Lo cotidiano, como decía, poca presencia tiene; la más remarcable, aun de modo escueto (qué dominio de la síntesis tenía Hathaway), la protagoniza precisamente su asistente, Matthews, cuando sigue a una mujer que puede ser una posible pista en el nebuloso enigma (prodigiosa es la posterior secuencia, cómica, cuando vuelve y relata el seguimiento, remarcando cada dos frases, con desesperación, que llovía). Los exteriores casi siempre son nocturnos, como si pertenecieran a otra realidad (el crimen en la cabina telefónica, o el secuestro en el parque), teñidos de opresiva amenaza, siempre de acuerdo a esa relación desligada de la realidad que siente Hanon. Este trayecto casi alquímico de ceguera interior transmutada en visión lúcida, ya no ensimismada en su lamento (su primer 'paso' lo reconoce tras estar a punto de precipitarse al 'abismo' en el edificio en ruinas, cuando dice que empieza a ver las cosas claras, su errada actitud ante la vida) se dirimirá en su propio espacio, su hogar, cuando sufra la amenaza del misterioso 'señor Evans' (esa sombra que escuchó en el bar).
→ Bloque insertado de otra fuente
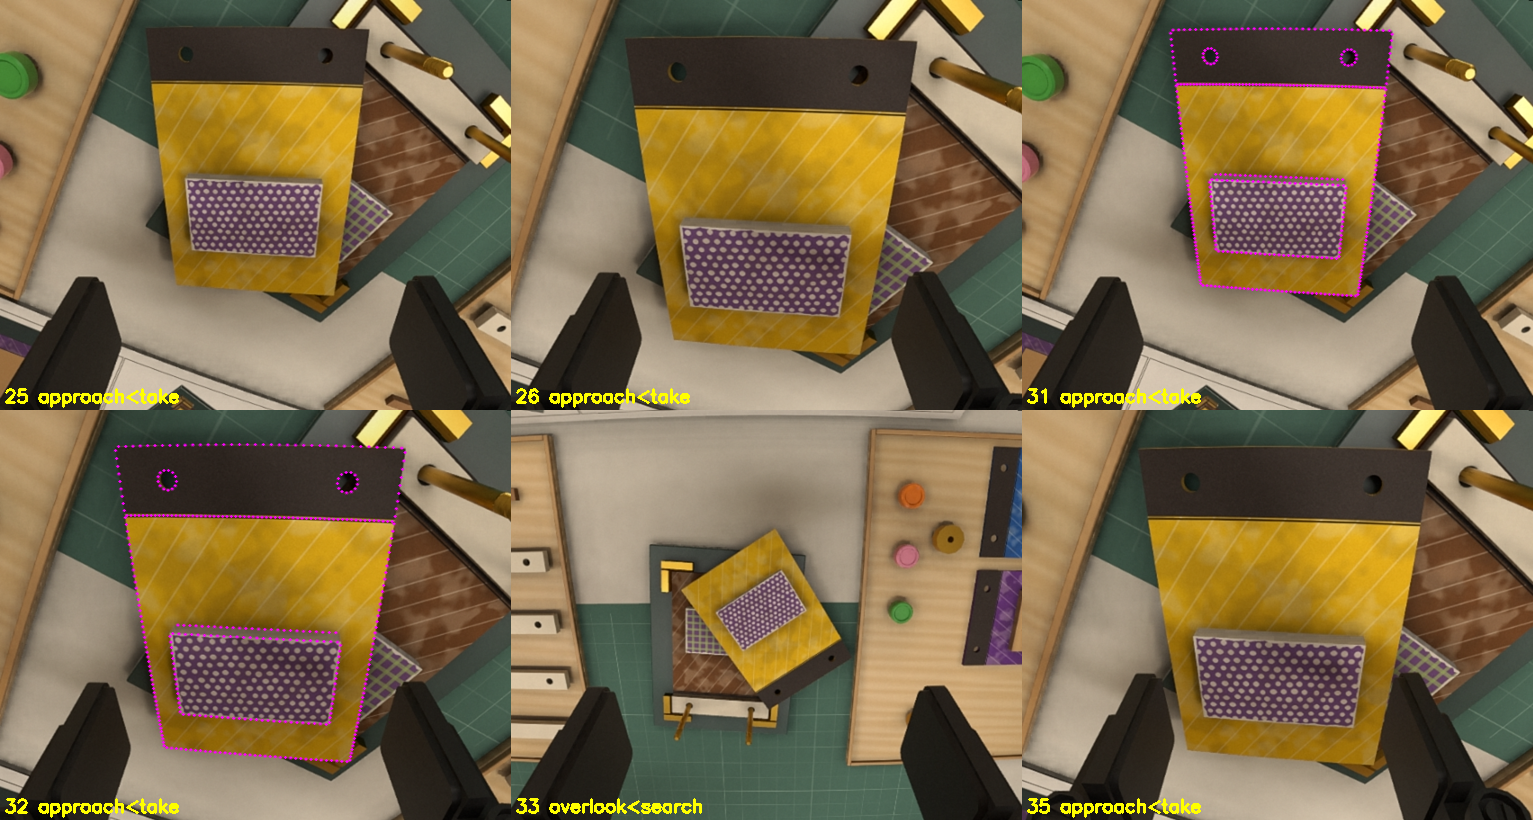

Resolverá la situación, precisamente, gracias a su dominio de la oscuridad, de las sombras, porque ya ha encontrado equilibrio en las propias. Sutil detalle es que realmente el 'señor Evans' sea una mujer, ya que la consecución de saber ver radica en saber de nuevo amar a Jean. La secuencia final es elocuente. Ahora los dos están en la terraza mirando hacia afuera, y él se vuelve hacia ella para decirle que ahora 've', antes de besarla.